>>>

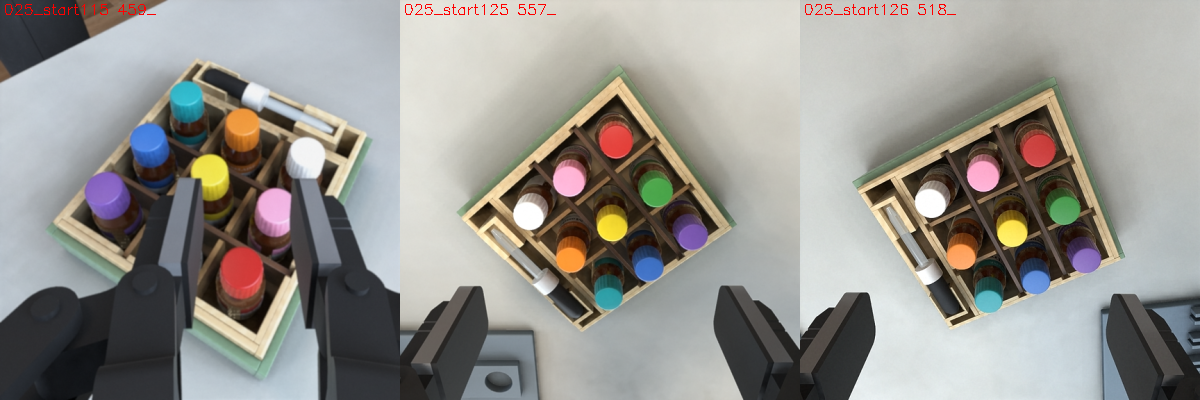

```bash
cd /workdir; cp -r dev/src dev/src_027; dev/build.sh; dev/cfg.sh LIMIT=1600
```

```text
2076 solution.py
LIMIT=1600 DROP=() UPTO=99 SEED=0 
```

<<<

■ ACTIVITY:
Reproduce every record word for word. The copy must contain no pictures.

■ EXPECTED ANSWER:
```bash
cd /workdir; cp -r dev/src dev/src_027; dev/build.sh; dev/cfg.sh LIMIT=1600
```

```text
2076 solution.py
LIMIT=1600 DROP=() UPTO=99 SEED=0 
```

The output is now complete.